Some of his comments drawn from their insights and prejudicies shed light.

“ I had grown up steeped in a set of core Midwestern beliefs: that you can’t get something for nothing, and that you should be reluctant to impose on others and, likewise, to be imposed upon. Here self-reliance is a totemic value.”

“.. A right makes no distinction between the deserving and the undeserving..”

“….‘Frankly, it annoys the crap out of me—they’re nothing but grasshoppers in the system,’ Joe said, recalling the fable about the thriftless grasshopper and the provident ant.”

“… doing all they could to earn a living and pay their taxes—taxes that helped provide free health care for people who did nothing to earn it.”

“Some people see rights as protections provided by government. But others … see rights as protections from government.”

“People don’t think about their water, Tim said, but we can’t live without it. It is not a luxury; it’s a necessity of human existence. An essential function of government, therefore, is to insure that people have clean water. And that’s the way he sees health care. Joe wanted government to step back; Tim wanted government to step up.”

“ The notion of health care as a right struck her as another way of undermining work and responsibility… But Monna, like almost everyone I spoke to, understood perfectly well what Medicare was and was glad to have it…‘We all pay in for that,’ she pointed out, ‘and we all benefit.’… There is genuine reciprocity… To them, Medicare was less about a universal right than about a universal agreement on how much we give and how much we get.”

“… rights are as much about our duties as about our freedoms”

“Trade-offs now have to be considered. And saying that something is a basic right starts to seem the equivalent of saying only, ‘It is very, very important.’”

“…basic rights include physical security, water, shelter, and health care. Meeting these basics is, he maintained, among government’s highest purposes and priorities.”

“‘I think the goal should be security,’ he said of health care. ‘Not just financial security but mental security—knowing that, no matter how bad things get, this shouldn’t be what you worry about.’” 

“As he saw it, government existed to provide basic services like trash pickup, a sewer system, roadways, police and fire protection, schools, and health care… these necessities can be provided only through collective effort and shared costs. When people get very different deals on these things, the pact breaks down.”

“The mistake is accepting the line, and its dismal conception of life as a zero-sum proposition.
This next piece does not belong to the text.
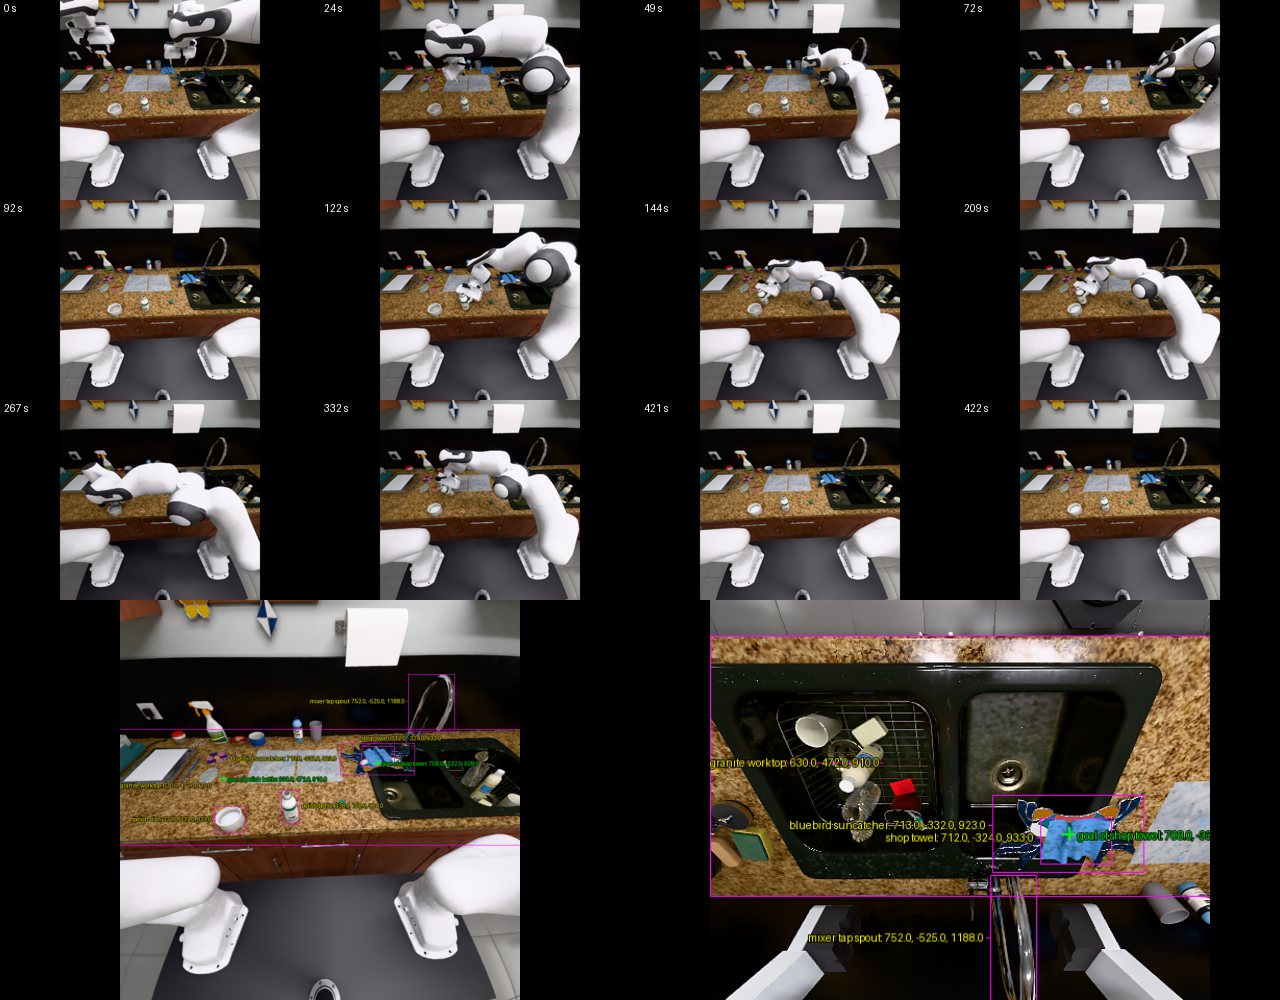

It gives up on the more encompassing possibilities of shared belonging, mutual loyalty, and collective gains.”

“During the next two centuries, we relied on government to establish a system of compulsory public education, infrastructure for everything from running water to the electric grid, and old-age pensions, along with tax systems to pay for it all…Health care has been the cavernous exception.”

“Maintaining the link between health coverage and jobs is growing increasingly difficult, expensive, and self-defeating.”

“Few want the system we have, but many fear losing what we’ve got.”

“What we agree on, broadly, is that the rules should apply to everyone.”

Comments

2 Responses to “The Constitution and Your “Right to Health Care” in America”

  1. donorcure
    December 9th, 2020 @ 1:26 am

    The health care reform debate raises many complex issues including those of coverage, accessibility, cost, accountability, and quality of health care. Underlying these policy considerations are issues regarding the status of health care as a constitutional or legal right.

  2. Mike Magee
    December 9th, 2020 @ 8:42 am

    As you suggest, complexity is an issue, and argues for simplicity and transparency in a solution. Both point to the extension of Medicare as a public and voluntary offering as a logical next step.